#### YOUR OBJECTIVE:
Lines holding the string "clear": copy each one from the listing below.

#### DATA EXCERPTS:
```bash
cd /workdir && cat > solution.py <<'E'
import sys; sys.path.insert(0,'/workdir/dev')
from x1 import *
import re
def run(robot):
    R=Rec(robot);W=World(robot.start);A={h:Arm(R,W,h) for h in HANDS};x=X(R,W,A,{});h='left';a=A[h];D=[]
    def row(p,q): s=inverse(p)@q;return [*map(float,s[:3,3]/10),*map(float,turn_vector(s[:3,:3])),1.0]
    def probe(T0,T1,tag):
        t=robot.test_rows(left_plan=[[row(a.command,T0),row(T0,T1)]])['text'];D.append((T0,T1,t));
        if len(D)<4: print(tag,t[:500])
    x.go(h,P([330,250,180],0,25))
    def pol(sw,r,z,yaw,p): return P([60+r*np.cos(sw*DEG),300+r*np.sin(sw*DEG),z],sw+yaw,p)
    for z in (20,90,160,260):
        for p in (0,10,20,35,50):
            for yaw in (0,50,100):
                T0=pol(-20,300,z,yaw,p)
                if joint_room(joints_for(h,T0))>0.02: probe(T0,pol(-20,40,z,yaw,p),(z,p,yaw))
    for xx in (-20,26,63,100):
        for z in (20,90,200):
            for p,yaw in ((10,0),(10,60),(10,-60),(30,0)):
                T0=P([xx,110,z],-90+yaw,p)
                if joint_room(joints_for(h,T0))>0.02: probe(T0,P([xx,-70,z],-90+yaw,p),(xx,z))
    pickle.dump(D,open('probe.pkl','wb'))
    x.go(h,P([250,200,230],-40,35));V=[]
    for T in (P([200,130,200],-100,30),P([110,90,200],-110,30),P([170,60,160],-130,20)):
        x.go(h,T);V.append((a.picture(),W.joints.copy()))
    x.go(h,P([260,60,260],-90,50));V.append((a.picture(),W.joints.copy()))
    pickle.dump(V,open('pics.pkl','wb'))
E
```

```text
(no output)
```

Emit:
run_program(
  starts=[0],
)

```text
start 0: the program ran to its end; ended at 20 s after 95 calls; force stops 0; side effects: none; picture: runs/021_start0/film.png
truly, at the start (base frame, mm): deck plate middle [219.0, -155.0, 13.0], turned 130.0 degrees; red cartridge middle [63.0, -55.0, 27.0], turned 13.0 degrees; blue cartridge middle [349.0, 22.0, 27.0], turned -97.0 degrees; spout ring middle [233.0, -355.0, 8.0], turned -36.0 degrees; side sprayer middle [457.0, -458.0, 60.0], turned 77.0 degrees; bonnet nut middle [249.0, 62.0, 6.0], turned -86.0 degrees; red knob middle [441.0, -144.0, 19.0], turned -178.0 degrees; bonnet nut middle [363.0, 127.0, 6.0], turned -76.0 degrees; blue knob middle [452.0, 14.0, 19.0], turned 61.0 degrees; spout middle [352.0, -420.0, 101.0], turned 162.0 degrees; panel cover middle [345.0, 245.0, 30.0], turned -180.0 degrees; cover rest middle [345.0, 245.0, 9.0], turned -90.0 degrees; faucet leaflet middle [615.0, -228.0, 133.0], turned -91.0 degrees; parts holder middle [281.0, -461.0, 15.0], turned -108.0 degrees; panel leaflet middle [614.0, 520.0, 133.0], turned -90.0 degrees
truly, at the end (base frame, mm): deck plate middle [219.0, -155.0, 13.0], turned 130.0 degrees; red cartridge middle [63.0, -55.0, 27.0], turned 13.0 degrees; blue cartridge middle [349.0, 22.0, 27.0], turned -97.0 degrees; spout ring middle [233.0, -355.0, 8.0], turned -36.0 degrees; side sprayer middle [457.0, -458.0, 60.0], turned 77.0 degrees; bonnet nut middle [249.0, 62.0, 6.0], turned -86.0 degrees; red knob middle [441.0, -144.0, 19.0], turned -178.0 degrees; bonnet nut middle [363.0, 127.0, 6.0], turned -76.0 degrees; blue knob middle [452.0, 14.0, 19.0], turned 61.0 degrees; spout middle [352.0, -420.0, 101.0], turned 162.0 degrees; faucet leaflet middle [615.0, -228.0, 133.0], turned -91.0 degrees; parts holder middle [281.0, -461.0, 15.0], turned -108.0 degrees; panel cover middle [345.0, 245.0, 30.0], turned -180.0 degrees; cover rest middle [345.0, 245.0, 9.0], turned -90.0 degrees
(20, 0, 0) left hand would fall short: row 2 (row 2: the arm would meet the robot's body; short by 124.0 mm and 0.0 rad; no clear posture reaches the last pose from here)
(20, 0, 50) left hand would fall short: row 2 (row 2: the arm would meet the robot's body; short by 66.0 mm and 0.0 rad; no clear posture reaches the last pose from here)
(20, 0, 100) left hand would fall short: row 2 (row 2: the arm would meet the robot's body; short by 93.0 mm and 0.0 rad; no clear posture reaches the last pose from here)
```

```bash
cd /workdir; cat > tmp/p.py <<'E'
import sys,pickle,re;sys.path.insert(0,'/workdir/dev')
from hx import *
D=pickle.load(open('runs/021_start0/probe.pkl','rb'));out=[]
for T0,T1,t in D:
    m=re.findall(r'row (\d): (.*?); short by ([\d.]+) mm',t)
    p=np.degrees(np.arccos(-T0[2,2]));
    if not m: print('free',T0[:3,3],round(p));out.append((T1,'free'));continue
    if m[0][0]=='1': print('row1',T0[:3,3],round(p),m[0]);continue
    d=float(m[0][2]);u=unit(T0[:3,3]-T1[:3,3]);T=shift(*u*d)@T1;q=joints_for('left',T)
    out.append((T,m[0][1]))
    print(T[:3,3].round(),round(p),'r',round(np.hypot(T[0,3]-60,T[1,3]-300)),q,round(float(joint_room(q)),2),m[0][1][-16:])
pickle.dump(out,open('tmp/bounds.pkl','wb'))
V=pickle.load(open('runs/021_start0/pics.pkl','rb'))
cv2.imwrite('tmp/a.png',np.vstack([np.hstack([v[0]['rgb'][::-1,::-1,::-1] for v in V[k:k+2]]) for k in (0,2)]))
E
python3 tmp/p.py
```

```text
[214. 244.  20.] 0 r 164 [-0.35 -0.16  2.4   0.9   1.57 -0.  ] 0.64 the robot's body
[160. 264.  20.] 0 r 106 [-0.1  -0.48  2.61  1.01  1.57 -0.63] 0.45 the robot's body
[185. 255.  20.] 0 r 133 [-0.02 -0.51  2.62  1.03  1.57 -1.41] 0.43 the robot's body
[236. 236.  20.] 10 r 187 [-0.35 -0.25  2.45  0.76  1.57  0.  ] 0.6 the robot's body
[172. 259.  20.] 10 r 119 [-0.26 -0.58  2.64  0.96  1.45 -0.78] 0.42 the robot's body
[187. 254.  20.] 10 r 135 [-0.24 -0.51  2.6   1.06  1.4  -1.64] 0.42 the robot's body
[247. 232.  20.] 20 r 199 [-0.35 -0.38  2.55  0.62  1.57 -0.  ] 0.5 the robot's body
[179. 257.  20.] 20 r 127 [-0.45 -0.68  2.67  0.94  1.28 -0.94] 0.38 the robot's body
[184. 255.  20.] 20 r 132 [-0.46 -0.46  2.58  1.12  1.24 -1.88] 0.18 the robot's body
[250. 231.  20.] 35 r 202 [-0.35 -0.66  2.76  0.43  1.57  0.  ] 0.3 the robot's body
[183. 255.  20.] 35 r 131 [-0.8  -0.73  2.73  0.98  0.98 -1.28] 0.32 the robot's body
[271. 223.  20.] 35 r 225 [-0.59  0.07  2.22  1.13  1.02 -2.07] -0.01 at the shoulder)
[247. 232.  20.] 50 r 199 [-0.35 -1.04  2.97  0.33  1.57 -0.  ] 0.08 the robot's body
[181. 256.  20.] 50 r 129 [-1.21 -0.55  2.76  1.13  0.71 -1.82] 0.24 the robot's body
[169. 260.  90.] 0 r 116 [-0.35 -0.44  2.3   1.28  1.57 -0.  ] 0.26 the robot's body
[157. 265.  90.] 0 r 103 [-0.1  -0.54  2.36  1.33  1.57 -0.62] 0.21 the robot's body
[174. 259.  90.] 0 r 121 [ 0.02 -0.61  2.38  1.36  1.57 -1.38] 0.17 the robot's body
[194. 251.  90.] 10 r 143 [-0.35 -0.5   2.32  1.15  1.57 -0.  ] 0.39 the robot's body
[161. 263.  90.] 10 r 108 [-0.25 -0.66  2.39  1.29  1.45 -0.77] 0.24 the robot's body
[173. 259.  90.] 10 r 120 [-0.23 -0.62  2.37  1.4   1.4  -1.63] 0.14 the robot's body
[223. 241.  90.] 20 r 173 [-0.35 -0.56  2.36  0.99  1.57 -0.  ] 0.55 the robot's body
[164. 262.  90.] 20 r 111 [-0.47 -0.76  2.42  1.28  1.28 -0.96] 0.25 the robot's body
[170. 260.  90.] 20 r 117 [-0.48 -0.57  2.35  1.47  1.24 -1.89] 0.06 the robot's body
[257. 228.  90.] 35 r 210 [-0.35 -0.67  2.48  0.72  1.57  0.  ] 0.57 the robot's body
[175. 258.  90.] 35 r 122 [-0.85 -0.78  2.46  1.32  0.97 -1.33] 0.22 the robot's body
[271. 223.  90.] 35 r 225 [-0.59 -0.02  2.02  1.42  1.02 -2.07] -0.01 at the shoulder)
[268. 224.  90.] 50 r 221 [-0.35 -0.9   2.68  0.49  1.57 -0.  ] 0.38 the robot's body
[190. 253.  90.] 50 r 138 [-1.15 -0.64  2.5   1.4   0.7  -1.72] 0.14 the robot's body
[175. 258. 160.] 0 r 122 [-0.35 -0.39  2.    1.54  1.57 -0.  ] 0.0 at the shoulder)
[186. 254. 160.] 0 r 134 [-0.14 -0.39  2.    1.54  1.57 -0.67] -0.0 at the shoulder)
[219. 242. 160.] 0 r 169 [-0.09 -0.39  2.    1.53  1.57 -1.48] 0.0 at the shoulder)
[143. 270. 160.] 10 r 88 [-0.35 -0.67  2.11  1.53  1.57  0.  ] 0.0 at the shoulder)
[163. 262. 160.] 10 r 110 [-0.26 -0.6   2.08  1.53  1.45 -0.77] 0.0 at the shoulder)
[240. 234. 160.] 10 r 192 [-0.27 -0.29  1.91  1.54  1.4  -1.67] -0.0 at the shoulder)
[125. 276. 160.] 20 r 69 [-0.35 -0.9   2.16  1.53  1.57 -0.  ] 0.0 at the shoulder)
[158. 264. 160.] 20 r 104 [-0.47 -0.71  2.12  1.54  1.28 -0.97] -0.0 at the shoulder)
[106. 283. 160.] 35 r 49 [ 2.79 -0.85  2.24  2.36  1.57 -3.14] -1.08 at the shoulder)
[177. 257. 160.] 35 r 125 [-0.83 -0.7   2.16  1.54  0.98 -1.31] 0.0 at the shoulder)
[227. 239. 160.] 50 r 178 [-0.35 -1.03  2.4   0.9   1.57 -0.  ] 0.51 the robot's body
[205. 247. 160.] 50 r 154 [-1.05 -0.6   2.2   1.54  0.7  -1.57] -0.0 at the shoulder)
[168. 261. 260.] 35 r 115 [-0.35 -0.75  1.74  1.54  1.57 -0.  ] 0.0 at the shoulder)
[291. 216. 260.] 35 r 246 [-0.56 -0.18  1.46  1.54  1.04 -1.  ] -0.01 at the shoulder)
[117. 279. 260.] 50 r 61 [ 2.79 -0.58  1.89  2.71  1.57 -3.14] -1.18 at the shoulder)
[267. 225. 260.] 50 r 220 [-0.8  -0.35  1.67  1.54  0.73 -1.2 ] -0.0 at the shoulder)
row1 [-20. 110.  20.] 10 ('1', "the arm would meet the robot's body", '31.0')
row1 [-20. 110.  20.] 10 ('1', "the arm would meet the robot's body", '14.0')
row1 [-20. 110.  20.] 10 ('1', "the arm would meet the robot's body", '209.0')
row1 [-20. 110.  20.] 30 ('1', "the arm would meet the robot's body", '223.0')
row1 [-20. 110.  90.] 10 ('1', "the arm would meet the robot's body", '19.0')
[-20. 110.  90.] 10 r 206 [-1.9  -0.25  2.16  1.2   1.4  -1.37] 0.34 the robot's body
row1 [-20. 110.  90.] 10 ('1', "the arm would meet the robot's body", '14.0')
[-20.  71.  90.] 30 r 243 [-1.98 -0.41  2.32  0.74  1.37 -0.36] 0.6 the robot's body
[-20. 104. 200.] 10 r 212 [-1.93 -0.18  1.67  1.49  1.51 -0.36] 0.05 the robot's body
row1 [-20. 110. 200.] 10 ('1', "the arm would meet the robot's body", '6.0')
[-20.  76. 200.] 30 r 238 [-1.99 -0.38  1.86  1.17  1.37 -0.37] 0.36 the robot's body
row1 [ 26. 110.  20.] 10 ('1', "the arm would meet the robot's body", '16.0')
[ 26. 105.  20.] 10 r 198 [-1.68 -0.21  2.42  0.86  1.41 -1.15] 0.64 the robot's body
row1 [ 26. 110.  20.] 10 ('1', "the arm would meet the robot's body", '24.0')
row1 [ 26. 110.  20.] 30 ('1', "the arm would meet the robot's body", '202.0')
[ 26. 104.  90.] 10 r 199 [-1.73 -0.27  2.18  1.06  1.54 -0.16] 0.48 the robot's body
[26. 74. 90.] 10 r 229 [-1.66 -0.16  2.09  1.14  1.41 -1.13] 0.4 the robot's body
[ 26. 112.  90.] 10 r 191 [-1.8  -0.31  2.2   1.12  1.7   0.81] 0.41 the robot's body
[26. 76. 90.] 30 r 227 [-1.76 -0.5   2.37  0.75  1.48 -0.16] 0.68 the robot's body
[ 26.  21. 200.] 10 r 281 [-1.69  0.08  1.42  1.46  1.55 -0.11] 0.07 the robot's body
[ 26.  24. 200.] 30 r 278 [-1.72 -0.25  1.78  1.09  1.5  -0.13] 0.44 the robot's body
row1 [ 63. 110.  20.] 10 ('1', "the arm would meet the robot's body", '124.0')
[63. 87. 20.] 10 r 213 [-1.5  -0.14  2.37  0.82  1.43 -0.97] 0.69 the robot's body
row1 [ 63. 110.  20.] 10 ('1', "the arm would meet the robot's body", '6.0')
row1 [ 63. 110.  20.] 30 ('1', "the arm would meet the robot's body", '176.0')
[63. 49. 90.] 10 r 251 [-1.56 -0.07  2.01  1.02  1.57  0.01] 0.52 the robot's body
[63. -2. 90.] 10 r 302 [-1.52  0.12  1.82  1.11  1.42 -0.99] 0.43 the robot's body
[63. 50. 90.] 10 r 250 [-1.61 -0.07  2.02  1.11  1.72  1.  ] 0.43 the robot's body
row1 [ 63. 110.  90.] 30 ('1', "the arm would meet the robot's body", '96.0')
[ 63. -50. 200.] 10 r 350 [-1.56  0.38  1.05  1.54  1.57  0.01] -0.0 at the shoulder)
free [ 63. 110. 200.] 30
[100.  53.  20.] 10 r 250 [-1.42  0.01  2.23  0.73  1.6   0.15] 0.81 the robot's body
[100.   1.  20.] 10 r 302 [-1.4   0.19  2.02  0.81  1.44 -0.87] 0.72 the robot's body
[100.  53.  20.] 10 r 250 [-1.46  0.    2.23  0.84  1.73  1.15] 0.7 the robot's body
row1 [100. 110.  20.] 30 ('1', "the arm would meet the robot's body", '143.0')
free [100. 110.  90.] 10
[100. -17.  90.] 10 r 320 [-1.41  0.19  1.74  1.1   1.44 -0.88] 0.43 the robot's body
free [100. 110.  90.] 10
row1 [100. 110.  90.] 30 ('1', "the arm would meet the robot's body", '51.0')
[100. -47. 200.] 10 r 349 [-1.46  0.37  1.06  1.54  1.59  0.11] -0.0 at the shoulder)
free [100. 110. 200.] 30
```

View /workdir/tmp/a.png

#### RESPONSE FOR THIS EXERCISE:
(20, 0, 0) left hand would fall short: row 2 (row 2: the arm would meet the robot's body; short by 124.0 mm and 0.0 rad; no clear posture reaches the last pose from here)
(20, 0, 50) left hand would fall short: row 2 (row 2: the arm would meet the robot's body; short by 66.0 mm and 0.0 rad; no clear posture reaches the last pose from here)
(20, 0, 100) left hand would fall short: row 2 (row 2: the arm would meet the robot's body; short by 93.0 mm and 0.0 rad; no clear posture reaches the last pose from here)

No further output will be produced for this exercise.